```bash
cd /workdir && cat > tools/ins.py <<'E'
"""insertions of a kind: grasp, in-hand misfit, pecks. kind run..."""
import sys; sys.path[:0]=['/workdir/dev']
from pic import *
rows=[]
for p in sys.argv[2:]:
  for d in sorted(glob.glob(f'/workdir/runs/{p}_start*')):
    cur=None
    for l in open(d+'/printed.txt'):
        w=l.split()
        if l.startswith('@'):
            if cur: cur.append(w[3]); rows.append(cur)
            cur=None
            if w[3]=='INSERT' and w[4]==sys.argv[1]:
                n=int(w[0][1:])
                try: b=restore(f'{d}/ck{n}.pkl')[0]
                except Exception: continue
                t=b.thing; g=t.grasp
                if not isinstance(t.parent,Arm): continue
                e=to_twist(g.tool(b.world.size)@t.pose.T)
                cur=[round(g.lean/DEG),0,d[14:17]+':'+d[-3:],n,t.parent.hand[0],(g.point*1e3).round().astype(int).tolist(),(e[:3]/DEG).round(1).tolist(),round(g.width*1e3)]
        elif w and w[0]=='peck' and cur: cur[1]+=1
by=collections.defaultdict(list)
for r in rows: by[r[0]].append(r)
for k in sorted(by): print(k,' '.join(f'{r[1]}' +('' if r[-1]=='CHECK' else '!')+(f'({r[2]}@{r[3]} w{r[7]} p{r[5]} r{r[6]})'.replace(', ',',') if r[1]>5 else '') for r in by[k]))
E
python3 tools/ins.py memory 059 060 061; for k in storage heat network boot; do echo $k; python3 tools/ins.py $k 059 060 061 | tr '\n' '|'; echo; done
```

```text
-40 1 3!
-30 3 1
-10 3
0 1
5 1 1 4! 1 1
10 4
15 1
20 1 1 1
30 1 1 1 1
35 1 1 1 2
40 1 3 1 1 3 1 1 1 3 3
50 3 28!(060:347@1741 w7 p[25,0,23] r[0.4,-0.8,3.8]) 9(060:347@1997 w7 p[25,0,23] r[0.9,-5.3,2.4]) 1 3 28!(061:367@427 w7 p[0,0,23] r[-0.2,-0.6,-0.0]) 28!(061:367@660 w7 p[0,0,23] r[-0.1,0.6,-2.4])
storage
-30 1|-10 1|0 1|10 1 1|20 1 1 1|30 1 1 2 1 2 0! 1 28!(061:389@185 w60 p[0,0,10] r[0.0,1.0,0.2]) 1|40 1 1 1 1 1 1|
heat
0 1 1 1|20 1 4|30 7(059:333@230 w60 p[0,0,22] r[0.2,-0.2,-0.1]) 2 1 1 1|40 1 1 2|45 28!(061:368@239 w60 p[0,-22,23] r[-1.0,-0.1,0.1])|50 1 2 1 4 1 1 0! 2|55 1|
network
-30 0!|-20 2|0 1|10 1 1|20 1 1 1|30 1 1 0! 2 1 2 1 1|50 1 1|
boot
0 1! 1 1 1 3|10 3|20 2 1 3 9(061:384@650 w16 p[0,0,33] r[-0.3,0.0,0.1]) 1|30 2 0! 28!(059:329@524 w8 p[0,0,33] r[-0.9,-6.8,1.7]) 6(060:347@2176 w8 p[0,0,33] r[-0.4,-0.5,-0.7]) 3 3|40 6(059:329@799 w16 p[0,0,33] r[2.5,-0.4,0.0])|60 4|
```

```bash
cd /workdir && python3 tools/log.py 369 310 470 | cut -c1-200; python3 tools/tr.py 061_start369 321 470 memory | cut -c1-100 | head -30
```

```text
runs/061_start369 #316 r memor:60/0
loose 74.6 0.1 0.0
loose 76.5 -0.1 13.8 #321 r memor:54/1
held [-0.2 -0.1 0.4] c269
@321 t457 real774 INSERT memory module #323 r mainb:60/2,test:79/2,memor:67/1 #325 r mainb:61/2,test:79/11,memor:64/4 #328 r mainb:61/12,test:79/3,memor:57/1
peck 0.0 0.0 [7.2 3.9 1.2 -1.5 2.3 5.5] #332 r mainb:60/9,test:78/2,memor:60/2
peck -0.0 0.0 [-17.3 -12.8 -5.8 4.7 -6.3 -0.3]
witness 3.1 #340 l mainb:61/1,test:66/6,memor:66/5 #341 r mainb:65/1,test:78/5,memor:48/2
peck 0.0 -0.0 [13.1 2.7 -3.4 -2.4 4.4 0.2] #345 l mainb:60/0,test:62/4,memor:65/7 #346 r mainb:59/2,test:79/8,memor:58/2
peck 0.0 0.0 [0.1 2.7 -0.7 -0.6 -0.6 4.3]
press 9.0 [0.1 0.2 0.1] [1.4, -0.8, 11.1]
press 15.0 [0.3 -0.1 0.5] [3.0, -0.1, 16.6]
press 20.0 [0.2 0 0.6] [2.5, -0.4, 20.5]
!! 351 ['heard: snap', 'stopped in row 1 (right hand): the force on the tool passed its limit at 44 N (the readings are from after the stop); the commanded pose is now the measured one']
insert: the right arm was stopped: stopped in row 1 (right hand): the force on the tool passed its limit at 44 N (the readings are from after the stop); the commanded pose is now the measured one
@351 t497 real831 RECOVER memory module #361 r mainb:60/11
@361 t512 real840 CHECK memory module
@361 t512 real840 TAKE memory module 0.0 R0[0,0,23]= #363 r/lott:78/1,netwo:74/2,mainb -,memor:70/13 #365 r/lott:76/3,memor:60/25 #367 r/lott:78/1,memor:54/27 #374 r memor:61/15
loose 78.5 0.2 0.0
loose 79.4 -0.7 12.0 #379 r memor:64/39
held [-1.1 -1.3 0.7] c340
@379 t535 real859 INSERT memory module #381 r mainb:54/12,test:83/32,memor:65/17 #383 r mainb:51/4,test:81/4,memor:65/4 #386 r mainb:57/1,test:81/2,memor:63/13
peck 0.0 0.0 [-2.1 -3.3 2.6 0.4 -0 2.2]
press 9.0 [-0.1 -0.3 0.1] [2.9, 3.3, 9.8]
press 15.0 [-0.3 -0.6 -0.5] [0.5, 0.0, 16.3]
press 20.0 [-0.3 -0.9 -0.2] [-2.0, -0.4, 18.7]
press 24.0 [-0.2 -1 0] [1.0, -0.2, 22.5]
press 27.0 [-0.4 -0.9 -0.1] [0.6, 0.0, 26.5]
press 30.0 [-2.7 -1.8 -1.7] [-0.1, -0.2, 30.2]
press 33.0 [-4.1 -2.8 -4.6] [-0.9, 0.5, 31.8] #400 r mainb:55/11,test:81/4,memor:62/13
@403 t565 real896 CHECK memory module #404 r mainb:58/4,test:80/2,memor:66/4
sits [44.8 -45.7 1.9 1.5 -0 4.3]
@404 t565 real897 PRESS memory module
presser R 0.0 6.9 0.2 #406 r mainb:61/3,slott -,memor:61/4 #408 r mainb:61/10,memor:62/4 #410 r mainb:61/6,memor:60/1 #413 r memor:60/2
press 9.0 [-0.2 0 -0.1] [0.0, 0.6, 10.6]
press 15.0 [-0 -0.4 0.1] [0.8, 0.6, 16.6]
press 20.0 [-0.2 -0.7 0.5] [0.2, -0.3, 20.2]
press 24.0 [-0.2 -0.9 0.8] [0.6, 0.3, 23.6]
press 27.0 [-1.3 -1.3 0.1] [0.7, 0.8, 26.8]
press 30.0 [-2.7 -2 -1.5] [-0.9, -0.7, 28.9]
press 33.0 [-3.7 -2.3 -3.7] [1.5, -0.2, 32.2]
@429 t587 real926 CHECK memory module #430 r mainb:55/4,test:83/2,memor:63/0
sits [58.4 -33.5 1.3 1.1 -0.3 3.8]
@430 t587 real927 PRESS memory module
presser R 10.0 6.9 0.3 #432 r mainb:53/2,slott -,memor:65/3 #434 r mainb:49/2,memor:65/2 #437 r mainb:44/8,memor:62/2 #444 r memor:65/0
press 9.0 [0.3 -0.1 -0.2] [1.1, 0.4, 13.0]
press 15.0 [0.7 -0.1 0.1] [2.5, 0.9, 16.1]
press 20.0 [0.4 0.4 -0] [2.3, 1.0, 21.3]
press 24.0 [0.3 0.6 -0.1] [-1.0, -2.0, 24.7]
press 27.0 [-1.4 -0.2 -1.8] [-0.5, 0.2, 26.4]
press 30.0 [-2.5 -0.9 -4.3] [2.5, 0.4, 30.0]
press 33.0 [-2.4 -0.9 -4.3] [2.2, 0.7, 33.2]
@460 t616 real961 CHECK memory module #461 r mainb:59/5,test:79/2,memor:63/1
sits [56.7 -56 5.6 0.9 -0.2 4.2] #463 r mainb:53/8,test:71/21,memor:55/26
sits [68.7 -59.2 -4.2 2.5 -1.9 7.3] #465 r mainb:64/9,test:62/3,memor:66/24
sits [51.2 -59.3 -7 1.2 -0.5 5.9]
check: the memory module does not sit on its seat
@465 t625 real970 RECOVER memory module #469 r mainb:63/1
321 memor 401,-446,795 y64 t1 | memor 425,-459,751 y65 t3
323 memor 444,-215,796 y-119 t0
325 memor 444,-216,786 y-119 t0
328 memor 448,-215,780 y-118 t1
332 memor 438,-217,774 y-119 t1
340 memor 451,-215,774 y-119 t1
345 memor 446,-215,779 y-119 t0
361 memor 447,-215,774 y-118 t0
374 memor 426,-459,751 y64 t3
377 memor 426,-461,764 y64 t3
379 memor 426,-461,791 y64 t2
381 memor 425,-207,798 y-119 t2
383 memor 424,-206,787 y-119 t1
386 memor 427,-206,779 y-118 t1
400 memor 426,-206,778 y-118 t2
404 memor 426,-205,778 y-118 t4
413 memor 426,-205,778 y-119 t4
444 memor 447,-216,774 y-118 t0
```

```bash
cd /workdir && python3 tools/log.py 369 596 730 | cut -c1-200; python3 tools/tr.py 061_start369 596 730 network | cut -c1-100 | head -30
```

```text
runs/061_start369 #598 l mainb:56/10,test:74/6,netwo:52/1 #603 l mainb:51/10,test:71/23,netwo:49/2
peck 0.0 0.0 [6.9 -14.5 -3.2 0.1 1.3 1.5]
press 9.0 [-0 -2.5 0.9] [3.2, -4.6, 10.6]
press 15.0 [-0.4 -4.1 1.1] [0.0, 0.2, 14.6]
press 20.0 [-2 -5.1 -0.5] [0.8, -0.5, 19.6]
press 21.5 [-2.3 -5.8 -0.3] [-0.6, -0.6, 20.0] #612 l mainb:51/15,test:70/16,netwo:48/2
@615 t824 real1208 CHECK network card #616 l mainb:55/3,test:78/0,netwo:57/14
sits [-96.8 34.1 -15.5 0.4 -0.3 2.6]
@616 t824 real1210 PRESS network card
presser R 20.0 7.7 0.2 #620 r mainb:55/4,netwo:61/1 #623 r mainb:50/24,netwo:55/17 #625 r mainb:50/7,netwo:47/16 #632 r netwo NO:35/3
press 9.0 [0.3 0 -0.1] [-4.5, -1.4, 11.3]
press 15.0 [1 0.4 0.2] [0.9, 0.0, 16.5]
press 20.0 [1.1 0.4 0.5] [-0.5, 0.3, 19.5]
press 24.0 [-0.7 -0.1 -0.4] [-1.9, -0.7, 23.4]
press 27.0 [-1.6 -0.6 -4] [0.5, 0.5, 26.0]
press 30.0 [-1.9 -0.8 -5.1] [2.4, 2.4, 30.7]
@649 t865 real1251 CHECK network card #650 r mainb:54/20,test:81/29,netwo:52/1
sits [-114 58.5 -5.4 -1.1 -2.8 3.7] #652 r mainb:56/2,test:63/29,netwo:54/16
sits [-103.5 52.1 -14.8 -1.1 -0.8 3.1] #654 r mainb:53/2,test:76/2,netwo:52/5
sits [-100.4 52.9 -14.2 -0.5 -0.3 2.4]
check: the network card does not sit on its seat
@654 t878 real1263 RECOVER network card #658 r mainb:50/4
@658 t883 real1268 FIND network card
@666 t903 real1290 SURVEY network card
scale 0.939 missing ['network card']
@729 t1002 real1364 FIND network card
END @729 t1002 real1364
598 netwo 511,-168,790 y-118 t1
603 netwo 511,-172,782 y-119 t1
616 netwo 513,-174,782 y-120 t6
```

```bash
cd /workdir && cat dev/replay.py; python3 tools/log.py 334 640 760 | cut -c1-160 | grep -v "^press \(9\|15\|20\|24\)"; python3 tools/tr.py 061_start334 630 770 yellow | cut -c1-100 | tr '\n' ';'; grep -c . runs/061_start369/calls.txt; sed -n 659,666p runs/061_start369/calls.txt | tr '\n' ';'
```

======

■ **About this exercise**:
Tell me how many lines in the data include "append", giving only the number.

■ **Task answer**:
2